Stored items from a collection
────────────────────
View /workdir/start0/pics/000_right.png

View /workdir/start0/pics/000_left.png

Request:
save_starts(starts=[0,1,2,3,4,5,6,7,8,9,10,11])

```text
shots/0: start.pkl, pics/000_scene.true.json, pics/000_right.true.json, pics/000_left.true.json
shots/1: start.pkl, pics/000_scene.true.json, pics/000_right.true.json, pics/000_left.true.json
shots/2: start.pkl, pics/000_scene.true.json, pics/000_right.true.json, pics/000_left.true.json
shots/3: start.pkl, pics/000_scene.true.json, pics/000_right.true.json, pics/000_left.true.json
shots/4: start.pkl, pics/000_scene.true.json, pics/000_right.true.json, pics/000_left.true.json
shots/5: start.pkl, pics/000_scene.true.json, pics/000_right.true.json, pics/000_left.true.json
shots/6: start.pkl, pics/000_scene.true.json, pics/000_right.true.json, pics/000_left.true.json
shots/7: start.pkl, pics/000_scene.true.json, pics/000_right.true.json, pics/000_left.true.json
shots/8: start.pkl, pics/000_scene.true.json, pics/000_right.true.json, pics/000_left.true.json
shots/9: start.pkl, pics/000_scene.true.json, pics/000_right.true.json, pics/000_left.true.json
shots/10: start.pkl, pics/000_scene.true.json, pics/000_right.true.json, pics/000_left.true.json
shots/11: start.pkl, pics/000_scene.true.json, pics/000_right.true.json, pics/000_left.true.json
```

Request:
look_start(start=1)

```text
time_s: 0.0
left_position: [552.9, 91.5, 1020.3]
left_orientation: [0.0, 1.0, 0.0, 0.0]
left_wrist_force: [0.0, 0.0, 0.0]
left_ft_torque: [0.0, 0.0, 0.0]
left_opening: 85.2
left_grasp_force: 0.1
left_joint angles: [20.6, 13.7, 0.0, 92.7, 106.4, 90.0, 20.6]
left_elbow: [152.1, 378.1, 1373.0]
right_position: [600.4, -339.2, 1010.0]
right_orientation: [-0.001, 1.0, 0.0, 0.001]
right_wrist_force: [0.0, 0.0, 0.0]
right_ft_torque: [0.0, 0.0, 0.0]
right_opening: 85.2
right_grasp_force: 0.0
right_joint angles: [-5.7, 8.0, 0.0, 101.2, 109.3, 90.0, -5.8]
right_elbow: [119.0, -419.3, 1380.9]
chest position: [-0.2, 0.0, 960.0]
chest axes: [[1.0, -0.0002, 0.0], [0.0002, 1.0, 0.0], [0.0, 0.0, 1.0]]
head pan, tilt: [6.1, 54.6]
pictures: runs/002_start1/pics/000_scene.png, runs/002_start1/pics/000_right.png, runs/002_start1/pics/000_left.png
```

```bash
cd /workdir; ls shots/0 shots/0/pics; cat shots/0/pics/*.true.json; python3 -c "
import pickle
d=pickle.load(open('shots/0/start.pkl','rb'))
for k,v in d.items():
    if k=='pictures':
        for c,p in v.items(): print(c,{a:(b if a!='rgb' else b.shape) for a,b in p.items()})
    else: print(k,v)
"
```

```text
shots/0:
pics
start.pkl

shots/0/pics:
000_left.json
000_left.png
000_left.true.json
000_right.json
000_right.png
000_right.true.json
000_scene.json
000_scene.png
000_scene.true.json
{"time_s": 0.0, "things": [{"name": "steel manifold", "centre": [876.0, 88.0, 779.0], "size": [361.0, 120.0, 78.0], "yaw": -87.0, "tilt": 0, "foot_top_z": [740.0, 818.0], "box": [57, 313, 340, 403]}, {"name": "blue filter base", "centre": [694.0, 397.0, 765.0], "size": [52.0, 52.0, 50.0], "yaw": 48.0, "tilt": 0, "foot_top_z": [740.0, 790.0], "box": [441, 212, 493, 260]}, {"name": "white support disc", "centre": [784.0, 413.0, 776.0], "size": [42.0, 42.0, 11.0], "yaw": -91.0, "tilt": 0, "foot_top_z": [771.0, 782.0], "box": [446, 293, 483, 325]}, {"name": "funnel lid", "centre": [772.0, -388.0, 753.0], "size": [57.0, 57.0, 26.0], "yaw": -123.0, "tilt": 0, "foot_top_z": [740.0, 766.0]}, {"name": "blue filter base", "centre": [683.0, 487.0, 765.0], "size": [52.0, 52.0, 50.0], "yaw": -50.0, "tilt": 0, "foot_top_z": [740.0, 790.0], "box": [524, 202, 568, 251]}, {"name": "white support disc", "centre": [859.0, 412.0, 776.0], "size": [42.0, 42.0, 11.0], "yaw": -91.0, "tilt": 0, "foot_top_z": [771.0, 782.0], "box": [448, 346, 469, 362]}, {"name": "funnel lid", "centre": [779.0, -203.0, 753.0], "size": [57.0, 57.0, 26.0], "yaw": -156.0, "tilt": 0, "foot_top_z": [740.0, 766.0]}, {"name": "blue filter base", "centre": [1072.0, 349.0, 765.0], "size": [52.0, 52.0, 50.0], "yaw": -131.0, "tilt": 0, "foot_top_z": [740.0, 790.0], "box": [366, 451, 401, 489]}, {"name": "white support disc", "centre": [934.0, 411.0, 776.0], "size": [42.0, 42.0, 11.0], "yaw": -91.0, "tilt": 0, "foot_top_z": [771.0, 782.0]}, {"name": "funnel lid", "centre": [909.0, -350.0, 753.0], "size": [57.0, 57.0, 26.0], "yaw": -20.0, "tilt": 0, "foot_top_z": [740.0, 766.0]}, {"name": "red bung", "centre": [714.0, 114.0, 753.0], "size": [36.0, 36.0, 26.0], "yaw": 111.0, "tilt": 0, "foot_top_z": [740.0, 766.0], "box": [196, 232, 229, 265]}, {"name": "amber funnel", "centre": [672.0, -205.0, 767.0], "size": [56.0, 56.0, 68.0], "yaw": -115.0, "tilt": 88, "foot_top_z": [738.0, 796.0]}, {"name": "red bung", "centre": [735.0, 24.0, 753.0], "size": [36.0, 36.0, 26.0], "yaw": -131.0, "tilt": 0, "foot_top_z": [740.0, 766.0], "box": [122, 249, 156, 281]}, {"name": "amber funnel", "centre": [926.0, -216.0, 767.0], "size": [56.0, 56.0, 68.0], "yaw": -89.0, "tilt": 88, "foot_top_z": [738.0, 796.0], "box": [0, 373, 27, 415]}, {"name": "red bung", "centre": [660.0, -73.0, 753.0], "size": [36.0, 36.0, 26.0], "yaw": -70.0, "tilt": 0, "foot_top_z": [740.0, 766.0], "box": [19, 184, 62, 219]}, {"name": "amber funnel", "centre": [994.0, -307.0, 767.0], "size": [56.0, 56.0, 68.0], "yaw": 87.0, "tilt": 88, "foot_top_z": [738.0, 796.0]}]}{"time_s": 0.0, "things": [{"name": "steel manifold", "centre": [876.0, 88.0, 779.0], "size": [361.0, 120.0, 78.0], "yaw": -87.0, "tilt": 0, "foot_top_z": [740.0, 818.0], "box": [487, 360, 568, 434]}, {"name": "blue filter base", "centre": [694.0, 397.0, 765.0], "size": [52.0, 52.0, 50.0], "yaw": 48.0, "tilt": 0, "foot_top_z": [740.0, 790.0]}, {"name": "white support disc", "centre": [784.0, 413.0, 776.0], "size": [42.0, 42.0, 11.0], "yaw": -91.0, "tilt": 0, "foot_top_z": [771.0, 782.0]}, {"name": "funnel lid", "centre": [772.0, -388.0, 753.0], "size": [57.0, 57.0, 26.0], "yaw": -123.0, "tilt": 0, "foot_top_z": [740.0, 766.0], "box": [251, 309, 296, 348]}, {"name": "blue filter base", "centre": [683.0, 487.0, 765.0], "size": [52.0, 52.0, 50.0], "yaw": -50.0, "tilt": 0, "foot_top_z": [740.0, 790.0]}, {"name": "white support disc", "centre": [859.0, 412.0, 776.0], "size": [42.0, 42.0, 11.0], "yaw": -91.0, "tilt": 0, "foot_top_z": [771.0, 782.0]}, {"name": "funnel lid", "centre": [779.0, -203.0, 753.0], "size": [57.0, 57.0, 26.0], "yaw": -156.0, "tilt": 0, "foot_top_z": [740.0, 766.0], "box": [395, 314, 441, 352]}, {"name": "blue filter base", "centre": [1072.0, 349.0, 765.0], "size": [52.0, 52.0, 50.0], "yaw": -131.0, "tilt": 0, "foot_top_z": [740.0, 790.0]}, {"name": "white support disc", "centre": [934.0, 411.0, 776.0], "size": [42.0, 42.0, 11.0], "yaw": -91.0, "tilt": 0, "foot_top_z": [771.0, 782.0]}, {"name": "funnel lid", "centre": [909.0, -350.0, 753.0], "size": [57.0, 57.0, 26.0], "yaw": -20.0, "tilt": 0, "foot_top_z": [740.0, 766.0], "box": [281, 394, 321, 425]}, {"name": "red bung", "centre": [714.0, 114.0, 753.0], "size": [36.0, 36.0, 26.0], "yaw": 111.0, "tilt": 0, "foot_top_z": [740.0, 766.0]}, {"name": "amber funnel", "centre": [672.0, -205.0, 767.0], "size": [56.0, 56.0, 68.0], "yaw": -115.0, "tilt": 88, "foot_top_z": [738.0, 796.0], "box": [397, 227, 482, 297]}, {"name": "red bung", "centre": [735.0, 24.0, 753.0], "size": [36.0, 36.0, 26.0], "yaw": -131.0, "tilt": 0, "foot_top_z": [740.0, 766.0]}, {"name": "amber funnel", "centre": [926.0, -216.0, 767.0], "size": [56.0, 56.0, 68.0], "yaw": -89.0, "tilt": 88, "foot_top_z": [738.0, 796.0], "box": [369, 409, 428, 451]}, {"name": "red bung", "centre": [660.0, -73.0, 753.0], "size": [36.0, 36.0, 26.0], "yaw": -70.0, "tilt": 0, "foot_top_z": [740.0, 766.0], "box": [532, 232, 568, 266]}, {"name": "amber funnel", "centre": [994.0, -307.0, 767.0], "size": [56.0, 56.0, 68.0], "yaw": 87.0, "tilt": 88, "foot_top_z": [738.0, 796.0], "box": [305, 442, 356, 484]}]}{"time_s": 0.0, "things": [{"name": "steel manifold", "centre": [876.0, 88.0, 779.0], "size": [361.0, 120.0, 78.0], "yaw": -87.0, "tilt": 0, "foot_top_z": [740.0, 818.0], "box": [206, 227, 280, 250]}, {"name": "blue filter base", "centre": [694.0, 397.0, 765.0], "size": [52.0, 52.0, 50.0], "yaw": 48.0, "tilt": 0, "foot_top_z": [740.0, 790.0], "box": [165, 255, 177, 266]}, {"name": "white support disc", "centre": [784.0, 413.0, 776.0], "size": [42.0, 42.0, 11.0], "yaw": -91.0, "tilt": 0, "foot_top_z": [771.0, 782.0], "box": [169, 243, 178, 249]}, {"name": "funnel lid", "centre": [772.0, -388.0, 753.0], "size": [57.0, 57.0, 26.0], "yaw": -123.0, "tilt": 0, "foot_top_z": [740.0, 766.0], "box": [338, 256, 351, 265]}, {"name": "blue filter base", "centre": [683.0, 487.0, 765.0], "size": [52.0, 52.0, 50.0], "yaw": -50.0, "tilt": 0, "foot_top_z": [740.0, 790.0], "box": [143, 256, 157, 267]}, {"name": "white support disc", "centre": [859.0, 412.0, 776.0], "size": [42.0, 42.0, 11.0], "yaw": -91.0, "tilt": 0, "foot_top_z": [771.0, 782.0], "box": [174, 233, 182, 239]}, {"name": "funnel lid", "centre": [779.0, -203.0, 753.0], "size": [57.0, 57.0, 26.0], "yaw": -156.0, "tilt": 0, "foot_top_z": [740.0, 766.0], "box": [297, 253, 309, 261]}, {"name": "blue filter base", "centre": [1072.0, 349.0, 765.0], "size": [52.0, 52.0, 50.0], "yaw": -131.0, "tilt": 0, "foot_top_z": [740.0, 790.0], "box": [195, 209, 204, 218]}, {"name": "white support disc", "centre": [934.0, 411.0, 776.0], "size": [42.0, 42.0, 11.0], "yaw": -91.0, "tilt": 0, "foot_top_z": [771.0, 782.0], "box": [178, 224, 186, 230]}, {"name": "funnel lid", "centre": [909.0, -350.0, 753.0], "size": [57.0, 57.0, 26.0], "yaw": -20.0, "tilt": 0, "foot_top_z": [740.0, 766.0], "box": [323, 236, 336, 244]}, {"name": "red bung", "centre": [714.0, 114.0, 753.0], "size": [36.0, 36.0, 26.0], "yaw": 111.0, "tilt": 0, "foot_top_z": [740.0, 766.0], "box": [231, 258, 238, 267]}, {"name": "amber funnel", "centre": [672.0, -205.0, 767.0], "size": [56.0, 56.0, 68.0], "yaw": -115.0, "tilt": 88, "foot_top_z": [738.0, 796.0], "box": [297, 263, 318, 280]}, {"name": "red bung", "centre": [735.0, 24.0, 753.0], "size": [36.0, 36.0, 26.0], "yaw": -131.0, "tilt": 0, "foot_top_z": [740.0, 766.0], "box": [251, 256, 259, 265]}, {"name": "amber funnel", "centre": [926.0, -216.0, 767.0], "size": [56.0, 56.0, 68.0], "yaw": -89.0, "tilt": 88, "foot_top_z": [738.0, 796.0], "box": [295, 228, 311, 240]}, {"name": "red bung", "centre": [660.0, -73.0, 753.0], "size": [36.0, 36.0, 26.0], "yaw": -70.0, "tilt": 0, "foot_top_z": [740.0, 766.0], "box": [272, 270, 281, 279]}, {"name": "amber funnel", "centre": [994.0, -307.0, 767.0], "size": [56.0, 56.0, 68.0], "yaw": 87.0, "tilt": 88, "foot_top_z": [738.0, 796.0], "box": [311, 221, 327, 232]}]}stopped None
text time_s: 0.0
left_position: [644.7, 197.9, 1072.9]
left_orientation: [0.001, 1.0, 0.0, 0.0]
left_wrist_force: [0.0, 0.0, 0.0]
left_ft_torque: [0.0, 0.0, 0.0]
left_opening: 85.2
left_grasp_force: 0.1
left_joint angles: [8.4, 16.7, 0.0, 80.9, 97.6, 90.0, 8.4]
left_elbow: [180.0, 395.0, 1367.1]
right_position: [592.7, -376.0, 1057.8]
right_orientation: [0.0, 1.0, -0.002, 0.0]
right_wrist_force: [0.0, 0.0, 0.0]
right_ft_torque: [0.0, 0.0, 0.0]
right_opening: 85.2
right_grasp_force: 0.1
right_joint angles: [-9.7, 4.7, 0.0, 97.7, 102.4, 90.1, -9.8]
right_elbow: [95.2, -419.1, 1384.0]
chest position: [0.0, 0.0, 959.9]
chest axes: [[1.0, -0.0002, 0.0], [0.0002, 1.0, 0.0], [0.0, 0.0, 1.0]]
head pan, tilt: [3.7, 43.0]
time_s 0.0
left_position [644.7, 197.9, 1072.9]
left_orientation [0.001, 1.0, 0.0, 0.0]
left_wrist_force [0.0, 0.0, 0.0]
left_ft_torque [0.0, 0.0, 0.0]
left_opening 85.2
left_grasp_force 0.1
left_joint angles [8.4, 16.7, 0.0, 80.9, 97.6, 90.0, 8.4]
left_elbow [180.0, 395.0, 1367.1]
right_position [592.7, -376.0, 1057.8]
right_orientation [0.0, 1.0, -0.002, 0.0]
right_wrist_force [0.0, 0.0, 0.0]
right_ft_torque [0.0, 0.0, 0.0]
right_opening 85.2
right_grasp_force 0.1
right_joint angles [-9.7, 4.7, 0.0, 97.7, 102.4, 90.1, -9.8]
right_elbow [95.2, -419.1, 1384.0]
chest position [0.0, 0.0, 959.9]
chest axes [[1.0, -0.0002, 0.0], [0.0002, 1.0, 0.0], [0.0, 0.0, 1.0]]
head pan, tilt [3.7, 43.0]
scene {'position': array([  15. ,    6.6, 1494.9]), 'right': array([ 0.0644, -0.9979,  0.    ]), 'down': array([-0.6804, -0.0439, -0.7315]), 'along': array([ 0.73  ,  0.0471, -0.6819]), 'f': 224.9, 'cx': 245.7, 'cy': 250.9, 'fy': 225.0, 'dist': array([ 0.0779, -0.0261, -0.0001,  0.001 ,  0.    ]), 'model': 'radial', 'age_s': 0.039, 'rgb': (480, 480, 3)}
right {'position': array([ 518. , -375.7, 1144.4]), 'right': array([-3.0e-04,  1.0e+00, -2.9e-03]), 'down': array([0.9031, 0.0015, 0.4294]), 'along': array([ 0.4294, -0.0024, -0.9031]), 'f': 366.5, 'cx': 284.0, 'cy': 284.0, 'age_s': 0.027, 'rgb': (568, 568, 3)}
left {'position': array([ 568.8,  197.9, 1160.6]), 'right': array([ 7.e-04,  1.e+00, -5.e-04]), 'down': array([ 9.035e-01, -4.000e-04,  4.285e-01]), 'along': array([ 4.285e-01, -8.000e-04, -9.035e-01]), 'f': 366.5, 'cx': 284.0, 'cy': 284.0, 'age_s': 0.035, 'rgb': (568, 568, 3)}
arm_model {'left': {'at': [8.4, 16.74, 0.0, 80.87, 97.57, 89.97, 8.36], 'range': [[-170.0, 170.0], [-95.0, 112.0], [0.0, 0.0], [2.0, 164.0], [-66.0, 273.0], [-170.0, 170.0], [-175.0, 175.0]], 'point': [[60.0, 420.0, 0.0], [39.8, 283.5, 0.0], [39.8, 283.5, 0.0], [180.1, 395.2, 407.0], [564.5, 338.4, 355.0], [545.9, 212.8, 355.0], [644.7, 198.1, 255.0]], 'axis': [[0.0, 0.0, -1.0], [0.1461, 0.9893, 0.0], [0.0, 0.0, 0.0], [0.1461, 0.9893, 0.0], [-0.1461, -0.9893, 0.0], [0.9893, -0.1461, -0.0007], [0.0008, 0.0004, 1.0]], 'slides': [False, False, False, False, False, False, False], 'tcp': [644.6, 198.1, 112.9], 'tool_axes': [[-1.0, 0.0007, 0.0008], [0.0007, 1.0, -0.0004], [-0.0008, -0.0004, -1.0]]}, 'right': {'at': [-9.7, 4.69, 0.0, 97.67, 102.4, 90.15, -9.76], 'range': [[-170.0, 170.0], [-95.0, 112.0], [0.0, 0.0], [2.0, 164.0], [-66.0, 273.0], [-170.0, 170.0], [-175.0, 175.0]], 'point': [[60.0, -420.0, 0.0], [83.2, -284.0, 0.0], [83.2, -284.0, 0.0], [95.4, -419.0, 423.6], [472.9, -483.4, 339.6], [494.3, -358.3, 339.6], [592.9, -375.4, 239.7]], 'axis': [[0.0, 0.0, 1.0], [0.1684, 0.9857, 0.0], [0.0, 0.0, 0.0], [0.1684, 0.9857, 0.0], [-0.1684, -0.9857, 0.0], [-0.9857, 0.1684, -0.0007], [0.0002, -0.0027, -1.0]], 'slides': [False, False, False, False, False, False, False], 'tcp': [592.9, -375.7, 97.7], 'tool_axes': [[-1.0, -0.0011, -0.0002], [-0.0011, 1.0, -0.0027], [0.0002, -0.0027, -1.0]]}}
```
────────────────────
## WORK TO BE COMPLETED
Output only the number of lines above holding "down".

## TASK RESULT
3